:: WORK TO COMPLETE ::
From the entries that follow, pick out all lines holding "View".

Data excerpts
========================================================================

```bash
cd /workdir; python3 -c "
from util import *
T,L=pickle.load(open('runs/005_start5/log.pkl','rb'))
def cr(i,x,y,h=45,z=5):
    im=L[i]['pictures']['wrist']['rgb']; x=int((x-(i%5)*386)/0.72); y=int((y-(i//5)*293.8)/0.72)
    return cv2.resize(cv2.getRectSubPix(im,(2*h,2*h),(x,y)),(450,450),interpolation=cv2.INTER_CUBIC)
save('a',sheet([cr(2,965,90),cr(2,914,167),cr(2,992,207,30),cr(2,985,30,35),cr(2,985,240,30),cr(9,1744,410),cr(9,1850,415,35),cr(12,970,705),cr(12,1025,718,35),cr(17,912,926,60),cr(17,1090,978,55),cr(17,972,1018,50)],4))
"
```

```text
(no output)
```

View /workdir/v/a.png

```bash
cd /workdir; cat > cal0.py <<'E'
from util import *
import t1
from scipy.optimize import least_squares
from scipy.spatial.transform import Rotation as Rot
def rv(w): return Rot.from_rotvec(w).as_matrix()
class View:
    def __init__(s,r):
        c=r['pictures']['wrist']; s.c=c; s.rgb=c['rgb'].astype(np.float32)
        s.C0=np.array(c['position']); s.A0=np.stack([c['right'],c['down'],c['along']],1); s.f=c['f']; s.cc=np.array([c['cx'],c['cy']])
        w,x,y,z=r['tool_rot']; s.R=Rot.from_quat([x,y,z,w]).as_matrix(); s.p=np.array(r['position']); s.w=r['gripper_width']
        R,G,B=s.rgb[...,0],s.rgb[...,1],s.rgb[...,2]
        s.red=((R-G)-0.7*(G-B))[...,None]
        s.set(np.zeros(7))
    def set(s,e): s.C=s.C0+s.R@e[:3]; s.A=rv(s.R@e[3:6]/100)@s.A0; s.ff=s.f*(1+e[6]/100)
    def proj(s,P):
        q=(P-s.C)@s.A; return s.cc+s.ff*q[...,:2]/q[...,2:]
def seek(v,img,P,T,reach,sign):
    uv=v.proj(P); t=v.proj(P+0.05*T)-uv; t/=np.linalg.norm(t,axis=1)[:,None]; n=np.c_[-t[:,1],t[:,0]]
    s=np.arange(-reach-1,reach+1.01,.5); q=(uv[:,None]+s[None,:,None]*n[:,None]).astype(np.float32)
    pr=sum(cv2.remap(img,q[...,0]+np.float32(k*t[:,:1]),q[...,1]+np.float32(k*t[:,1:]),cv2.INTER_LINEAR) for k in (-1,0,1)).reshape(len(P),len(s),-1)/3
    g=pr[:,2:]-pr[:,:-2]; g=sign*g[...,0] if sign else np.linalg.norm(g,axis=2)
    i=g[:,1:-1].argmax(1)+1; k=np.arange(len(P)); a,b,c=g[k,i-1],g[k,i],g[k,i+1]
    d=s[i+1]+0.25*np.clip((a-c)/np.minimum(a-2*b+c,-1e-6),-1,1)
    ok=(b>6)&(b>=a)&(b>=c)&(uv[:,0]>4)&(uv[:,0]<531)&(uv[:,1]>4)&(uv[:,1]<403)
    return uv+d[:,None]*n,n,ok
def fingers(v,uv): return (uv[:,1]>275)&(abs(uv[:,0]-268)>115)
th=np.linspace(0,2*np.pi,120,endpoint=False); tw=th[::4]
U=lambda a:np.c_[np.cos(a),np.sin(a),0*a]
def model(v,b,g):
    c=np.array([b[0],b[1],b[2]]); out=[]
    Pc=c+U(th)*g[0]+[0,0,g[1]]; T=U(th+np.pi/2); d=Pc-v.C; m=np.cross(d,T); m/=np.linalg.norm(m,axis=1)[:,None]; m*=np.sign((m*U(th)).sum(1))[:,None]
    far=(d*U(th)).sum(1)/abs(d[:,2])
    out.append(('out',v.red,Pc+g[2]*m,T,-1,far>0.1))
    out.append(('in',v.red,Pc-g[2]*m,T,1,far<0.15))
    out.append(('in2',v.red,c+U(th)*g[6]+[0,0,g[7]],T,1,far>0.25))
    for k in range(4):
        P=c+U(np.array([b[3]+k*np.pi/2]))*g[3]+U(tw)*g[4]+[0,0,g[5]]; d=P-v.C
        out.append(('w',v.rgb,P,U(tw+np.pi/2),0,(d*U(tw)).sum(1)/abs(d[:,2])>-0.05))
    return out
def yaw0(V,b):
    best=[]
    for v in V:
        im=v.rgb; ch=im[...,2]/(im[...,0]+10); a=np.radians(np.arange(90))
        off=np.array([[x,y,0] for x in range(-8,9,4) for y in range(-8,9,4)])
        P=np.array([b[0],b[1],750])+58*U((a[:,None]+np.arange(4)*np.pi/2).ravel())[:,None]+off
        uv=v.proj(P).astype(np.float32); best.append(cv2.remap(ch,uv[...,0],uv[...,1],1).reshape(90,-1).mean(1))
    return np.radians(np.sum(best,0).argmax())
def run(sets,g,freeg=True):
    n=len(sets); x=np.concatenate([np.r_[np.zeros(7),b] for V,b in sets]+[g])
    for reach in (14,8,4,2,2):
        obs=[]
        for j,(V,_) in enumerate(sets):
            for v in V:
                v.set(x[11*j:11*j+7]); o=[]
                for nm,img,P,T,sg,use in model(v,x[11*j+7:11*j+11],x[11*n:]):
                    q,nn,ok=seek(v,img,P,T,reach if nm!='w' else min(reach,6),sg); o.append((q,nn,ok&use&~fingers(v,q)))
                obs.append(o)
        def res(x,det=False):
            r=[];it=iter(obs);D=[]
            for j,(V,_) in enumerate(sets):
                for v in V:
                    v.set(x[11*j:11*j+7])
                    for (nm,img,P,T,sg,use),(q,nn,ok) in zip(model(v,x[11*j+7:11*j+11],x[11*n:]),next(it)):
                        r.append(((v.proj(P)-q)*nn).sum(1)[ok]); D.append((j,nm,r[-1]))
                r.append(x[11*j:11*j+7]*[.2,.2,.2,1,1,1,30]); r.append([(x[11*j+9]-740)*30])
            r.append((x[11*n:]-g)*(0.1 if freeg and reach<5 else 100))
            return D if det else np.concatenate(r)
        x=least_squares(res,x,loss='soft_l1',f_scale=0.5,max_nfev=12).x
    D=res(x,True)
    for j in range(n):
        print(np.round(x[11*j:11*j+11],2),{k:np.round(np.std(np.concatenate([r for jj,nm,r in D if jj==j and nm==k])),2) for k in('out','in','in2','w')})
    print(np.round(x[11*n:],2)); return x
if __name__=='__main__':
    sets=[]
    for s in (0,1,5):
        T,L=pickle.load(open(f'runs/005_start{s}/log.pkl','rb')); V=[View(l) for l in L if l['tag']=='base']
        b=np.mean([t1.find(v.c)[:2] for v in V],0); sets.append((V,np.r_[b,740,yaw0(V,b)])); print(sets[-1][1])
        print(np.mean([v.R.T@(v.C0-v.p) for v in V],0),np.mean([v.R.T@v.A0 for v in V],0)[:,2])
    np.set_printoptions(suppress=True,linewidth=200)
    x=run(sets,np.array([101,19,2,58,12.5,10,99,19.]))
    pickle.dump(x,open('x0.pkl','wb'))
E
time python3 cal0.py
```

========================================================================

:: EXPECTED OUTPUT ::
View /workdir/v/a.png
class View:
        T,L=pickle.load(open(f'runs/005_start{s}/log.pkl','rb')); V=[View(l) for l in L if l['tag']=='base']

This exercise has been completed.